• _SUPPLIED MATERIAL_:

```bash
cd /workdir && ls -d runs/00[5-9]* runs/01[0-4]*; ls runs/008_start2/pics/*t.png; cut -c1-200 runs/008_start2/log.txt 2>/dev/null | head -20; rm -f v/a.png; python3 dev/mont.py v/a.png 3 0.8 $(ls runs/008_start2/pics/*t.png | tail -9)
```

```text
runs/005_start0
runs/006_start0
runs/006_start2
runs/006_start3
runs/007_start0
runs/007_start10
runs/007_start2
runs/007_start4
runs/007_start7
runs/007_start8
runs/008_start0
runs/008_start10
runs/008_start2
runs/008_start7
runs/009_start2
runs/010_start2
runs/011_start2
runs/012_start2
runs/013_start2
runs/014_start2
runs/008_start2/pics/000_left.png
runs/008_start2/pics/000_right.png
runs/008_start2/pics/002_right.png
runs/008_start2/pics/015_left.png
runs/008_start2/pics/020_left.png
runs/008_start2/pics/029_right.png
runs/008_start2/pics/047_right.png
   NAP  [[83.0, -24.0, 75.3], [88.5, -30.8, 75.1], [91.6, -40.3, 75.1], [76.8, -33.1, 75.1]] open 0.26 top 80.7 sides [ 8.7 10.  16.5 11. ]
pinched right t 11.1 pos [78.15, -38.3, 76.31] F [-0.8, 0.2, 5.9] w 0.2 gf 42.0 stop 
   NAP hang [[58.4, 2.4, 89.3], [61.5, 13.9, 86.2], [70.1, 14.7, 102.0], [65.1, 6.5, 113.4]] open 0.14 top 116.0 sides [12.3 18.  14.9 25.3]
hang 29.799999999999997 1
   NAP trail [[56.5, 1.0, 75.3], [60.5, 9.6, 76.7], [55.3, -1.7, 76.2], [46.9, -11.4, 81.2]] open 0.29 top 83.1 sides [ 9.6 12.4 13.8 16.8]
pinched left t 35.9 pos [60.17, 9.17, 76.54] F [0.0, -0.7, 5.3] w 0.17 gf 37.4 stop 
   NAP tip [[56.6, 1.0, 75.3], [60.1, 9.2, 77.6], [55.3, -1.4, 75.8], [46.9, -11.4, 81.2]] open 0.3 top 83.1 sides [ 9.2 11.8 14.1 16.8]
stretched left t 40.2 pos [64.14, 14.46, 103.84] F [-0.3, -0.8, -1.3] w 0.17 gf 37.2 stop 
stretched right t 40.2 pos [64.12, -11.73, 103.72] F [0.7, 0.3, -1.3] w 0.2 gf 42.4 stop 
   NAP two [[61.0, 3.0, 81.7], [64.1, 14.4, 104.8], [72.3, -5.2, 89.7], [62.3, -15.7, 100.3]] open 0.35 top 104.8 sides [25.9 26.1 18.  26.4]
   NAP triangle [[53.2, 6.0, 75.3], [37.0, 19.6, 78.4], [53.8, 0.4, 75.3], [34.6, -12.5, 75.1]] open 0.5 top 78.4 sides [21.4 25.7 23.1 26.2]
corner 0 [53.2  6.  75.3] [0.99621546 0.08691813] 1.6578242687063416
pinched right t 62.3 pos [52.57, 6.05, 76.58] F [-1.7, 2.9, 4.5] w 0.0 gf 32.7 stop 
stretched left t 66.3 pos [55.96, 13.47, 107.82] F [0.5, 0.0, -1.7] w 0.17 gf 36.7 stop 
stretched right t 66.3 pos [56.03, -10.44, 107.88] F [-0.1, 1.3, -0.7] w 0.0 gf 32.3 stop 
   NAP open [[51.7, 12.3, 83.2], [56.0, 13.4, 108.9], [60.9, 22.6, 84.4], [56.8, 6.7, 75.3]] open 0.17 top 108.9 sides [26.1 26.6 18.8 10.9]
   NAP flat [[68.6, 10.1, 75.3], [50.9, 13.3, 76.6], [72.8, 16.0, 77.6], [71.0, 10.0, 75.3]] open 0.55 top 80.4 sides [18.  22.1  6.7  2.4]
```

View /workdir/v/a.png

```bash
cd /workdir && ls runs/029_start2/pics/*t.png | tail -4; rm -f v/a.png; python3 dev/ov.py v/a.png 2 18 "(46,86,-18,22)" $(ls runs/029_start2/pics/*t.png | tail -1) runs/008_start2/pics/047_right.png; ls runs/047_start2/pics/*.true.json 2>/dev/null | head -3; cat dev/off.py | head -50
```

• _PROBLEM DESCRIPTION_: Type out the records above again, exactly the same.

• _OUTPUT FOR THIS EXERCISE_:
```bash
cd /workdir && ls -d runs/00[5-9]* runs/01[0-4]*; ls runs/008_start2/pics/*t.png; cut -c1-200 runs/008_start2/log.txt 2>/dev/null | head -20; rm -f v/a.png; python3 dev/mont.py v/a.png 3 0.8 $(ls runs/008_start2/pics/*t.png | tail -9)
```

```text
runs/005_start0
runs/006_start0
runs/006_start2
runs/006_start3
runs/007_start0
runs/007_start10
runs/007_start2
runs/007_start4
runs/007_start7
runs/007_start8
runs/008_start0
runs/008_start10
runs/008_start2
runs/008_start7
runs/009_start2
runs/010_start2
runs/011_start2
runs/012_start2
runs/013_start2
runs/014_start2
runs/008_start2/pics/000_left.png
runs/008_start2/pics/000_right.png
runs/008_start2/pics/002_right.png
runs/008_start2/pics/015_left.png
runs/008_start2/pics/020_left.png
runs/008_start2/pics/029_right.png
runs/008_start2/pics/047_right.png
   NAP  [[83.0, -24.0, 75.3], [88.5, -30.8, 75.1], [91.6, -40.3, 75.1], [76.8, -33.1, 75.1]] open 0.26 top 80.7 sides [ 8.7 10.  16.5 11. ]
pinched right t 11.1 pos [78.15, -38.3, 76.31] F [-0.8, 0.2, 5.9] w 0.2 gf 42.0 stop 
   NAP hang [[58.4, 2.4, 89.3], [61.5, 13.9, 86.2], [70.1, 14.7, 102.0], [65.1, 6.5, 113.4]] open 0.14 top 116.0 sides [12.3 18.  14.9 25.3]
hang 29.799999999999997 1
   NAP trail [[56.5, 1.0, 75.3], [60.5, 9.6, 76.7], [55.3, -1.7, 76.2], [46.9, -11.4, 81.2]] open 0.29 top 83.1 sides [ 9.6 12.4 13.8 16.8]
pinched left t 35.9 pos [60.17, 9.17, 76.54] F [0.0, -0.7, 5.3] w 0.17 gf 37.4 stop 
   NAP tip [[56.6, 1.0, 75.3], [60.1, 9.2, 77.6], [55.3, -1.4, 75.8], [46.9, -11.4, 81.2]] open 0.3 top 83.1 sides [ 9.2 11.8 14.1 16.8]
stretched left t 40.2 pos [64.14, 14.46, 103.84] F [-0.3, -0.8, -1.3] w 0.17 gf 37.2 stop 
stretched right t 40.2 pos [64.12, -11.73, 103.72] F [0.7, 0.3, -1.3] w 0.2 gf 42.4 stop 
   NAP two [[61.0, 3.0, 81.7], [64.1, 14.4, 104.8], [72.3, -5.2, 89.7], [62.3, -15.7, 100.3]] open 0.35 top 104.8 sides [25.9 26.1 18.  26.4]
   NAP triangle [[53.2, 6.0, 75.3], [37.0, 19.6, 78.4], [53.8, 0.4, 75.3], [34.6, -12.5, 75.1]] open 0.5 top 78.4 sides [21.4 25.7 23.1 26.2]
corner 0 [53.2  6.  75.3] [0.99621546 0.08691813] 1.6578242687063416
pinched right t 62.3 pos [52.57, 6.05, 76.58] F [-1.7, 2.9, 4.5] w 0.0 gf 32.7 stop 
stretched left t 66.3 pos [55.96, 13.47, 107.82] F [0.5, 0.0, -1.7] w 0.17 gf 36.7 stop 
stretched right t 66.3 pos [56.03, -10.44, 107.88] F [-0.1, 1.3, -0.7] w 0.0 gf 32.3 stop 
   NAP open [[51.7, 12.3, 83.2], [56.0, 13.4, 108.9], [60.9, 22.6, 84.4], [56.8, 6.7, 75.3]] open 0.17 top 108.9 sides [26.1 26.6 18.8 10.9]
   NAP flat [[68.6, 10.1, 75.3], [50.9, 13.3, 76.6], [72.8, 16.0, 77.6], [71.0, 10.0, 75.3]] open 0.55 top 80.4 sides [18.  22.1  6.7  2.4]
```

View /workdir/v/a.png

```bash
cd /workdir && ls runs/029_start2/pics/*t.png | tail -4; rm -f v/a.png; python3 dev/ov.py v/a.png 2 18 "(46,86,-18,22)" $(ls runs/029_start2/pics/*t.png | tail -1) runs/008_start2/pics/047_right.png; ls runs/047_start2/pics/*.true.json 2>/dev/null | head -3; cat dev/off.py | head -50
```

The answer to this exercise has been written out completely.